Багровый отблеск заката лежит на пепелище. Темнеет, свежеет ветерок, и тут и там красно и зло мерцают угли, поземкой вьется пепел. Над черным пожарищем, тяжело взмахивая белыми крыльями, пролетает бездомный аист. Точно хлопья сажи, кружит воронье. Высоко-высоко реет черный коршун.
Дед Белорус-Белоус. Минодора, дочь Беларуси… «Белорутины! – вдруг вспыхивает в памяти черный, жирный шрифт. – Фюрер вас любит!..» А на дороге, в пыли, валяются рамки с медом – это немцы обжирались медом деда Минодоры. Обжирались и сплевывали воск. Не вкус меда, а вкус пепла чувствовал я во рту.
За обгорелой яблоней показались двое. Впереди идет Щелкунов, а за ним… да это Белорус-Белоус, Лявон Силивоныч! Они несут как носилки сорванную с петель калитку, а на ней – что-то черное, обугленное, скрюченное. Нет, я не могу на это смотреть!

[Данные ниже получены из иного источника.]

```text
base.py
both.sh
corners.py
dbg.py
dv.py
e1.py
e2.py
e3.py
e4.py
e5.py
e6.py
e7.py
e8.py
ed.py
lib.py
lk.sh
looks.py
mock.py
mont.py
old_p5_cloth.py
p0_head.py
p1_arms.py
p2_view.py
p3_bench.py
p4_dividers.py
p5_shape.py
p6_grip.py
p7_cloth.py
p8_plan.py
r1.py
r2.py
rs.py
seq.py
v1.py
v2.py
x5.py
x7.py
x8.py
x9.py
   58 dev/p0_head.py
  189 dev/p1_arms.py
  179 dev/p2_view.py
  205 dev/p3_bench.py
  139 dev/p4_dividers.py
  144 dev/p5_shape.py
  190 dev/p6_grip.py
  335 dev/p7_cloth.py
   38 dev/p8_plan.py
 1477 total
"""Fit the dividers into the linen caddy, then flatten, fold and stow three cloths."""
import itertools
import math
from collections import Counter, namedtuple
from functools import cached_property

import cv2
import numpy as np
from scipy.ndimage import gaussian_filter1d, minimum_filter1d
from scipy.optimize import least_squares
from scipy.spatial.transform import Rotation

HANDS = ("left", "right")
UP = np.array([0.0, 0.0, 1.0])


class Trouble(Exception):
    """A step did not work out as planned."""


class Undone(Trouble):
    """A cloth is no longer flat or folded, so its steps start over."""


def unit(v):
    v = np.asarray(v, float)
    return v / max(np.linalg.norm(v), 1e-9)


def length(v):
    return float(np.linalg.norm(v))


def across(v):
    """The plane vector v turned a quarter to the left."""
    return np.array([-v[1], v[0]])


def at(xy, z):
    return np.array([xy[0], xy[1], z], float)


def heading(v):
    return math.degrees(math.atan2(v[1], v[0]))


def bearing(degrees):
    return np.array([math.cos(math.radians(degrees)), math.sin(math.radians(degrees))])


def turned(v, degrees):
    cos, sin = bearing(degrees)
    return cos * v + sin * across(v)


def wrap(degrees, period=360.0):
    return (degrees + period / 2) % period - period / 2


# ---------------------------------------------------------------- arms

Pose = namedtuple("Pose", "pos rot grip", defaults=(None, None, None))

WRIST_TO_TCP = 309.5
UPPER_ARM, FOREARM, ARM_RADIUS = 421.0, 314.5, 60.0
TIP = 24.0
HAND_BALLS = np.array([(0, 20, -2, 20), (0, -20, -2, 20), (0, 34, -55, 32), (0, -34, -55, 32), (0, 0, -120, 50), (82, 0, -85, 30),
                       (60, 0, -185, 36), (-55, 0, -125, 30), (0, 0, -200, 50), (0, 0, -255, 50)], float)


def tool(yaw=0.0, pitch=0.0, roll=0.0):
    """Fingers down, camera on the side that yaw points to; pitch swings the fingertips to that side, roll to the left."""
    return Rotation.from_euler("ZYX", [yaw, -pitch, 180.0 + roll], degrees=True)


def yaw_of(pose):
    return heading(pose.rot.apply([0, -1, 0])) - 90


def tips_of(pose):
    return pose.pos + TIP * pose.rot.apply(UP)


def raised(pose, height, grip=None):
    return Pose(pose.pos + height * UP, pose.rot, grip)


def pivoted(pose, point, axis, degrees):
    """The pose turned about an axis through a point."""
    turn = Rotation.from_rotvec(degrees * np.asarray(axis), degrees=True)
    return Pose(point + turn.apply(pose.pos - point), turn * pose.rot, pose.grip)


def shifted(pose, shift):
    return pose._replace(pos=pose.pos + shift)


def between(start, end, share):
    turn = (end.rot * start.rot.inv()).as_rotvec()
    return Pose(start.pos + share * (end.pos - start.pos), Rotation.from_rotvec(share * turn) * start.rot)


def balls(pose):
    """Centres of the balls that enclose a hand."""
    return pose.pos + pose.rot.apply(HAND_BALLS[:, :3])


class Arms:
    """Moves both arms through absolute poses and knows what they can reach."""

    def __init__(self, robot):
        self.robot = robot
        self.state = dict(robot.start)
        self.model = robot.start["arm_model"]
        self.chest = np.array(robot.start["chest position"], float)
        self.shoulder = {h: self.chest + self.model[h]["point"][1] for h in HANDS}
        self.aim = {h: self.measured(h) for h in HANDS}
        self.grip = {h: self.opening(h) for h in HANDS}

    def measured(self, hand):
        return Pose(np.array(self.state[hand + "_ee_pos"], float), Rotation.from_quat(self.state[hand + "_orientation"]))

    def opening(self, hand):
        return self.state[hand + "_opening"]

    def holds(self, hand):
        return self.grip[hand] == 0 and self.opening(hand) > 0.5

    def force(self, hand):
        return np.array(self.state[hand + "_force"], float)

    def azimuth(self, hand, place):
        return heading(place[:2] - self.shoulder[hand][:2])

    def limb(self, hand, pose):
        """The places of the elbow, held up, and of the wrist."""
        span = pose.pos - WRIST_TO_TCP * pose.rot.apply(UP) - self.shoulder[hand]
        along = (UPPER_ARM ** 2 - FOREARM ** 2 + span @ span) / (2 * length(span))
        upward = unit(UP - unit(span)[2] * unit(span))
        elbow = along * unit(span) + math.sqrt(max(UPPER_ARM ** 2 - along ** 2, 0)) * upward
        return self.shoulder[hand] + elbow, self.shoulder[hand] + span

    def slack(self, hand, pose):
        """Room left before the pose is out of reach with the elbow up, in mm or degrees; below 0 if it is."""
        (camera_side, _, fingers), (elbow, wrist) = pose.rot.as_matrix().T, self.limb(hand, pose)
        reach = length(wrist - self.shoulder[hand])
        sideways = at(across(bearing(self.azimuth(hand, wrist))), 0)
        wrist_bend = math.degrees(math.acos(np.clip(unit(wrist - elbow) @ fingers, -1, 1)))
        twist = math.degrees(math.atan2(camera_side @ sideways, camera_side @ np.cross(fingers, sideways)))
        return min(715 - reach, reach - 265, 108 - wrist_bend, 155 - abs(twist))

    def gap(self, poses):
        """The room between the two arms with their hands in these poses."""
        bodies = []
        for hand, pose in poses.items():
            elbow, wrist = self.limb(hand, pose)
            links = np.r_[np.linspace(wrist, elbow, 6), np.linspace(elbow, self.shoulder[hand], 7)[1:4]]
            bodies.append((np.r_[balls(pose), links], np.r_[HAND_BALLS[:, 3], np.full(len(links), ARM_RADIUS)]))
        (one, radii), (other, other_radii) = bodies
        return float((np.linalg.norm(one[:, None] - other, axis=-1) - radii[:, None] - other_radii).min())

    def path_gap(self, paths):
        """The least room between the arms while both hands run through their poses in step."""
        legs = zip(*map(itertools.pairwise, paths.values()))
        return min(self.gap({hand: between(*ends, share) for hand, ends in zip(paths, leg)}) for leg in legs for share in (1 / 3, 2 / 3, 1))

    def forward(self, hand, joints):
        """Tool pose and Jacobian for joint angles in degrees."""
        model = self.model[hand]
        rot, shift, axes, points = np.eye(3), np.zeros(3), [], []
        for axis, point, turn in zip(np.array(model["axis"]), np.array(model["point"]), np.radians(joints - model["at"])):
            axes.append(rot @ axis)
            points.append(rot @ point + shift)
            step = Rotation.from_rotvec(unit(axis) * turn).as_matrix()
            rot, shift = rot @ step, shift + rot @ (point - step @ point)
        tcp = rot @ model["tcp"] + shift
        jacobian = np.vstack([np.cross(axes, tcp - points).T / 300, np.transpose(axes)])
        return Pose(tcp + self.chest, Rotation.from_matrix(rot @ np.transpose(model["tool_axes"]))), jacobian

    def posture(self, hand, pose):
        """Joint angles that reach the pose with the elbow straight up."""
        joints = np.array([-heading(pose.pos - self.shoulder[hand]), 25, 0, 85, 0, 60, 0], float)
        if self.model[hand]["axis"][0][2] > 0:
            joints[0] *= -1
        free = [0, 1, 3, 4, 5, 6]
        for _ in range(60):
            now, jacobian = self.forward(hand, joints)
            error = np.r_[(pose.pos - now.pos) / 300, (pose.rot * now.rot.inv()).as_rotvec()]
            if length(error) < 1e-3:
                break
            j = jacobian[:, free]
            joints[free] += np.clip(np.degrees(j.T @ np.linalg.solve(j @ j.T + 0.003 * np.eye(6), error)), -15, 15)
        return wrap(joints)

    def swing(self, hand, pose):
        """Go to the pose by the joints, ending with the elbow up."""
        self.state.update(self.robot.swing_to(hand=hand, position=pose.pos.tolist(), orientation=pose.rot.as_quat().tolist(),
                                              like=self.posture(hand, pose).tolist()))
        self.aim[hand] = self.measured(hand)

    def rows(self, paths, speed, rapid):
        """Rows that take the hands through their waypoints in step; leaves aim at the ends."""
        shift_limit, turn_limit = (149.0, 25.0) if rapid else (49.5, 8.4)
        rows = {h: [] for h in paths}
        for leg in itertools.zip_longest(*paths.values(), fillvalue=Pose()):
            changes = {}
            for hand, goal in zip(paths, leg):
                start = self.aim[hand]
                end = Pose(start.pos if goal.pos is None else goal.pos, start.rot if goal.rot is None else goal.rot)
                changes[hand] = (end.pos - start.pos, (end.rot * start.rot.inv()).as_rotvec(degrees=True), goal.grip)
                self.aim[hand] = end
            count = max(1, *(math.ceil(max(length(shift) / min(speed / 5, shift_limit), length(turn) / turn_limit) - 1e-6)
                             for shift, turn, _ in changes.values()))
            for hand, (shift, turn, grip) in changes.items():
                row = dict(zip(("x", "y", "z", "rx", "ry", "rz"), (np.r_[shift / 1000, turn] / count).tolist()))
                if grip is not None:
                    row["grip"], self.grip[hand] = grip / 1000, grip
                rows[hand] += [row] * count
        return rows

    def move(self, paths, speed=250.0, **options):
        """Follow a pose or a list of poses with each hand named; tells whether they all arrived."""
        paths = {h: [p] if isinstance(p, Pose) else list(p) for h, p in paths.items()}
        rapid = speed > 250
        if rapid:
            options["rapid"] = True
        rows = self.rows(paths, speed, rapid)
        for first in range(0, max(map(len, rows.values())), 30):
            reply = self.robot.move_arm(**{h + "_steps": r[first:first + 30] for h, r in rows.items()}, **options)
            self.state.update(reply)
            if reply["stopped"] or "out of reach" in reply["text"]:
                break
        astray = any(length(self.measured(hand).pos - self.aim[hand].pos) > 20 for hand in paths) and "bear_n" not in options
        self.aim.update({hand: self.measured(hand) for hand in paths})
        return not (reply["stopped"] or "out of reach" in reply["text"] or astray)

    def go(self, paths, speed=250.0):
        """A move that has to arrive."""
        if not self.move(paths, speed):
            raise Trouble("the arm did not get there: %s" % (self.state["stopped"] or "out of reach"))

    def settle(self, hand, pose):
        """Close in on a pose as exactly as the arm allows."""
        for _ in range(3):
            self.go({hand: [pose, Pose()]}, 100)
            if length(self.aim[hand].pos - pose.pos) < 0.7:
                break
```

Руки у деда в ожогах, в страшных волдырях и струпьях – копался, видно, в углях. Седые волосы, борода в саже. Рубаха распахнута на впалой груди, на шее болтается медный крест на суровом шнурке. Взгляд его безумен, рот скошен в улыбке.
– Вся вот сгорела, – бормочет он, – а колечко вот снял и бусы… Нитка сгорела, а бусы собрал… Домовой и тот, поди, сгорел, а я, старый, цел!.. А пчелы все бунтуются! Бунтуются пчелы, да!..
Я что-то говорю деду. Дед не слышит меня. А Щелкунов – на его руки тоже страшно смотреть – убитым голосом произносит:
– Он на пасеке в лесу был, потому и спасся… Тронулся дед… – А глаза у Володи тоже безумные. – Рылись в углях… Сердце у меня, понимаешь, в обожженных руках билось. И мерещилось мне, будто это ее сердце в углях…
Едва слышно хрипит старик:
– Я видел ихний флаг фашистский – красный, черный и белый. Красный огонь, черные угли, белые кости…
Я не могу смотреть на них, не могу дышать воздухом Красницы. Я ухожу, а вдали все слышится обжигающий душу исступленный крик:
– …проклятые, проклятые, проклятые!..
На следующий день, десятого июля, наши отряды заминировали и засекли все дороги на пути к партизанским селам и до вечера пролежали в засадах, поджидая немцев. Каратели так и не посмели подступиться к нашим минам и засекам, но вечером мы узнали, что они расправились с Ветринкой. Сначала поселок бомбили зажигательными бомбами, потом ворвались каратели. Те же – из эсэсовского полка Дирлевангера…
Вместе с Ветринским отрядом мы подошли к поселку тогда, когда от него уже почти ничего не осталось. Поселок был похож на огромный костер: пылал стеклозавод «Ильич», горел торфяной завод, рушились в трескучем, высоком, сплошном пламени больница, клуб, школа, почта и радиоузел, хлебопекарня и магазин, догорали жилые дома…
Один из пикировщиков, выходя из пике, задел заводскую трубу и рухнул наземь. Каким-то чудом он не взорвался. Партизаны нашли в обломках полетную карту, документы летчиков – они были курсантами летного училища в Быхове. Мы сняли с самолета все, что только можно было. Баламут срезал желтую лосевую кожу с бензобаков.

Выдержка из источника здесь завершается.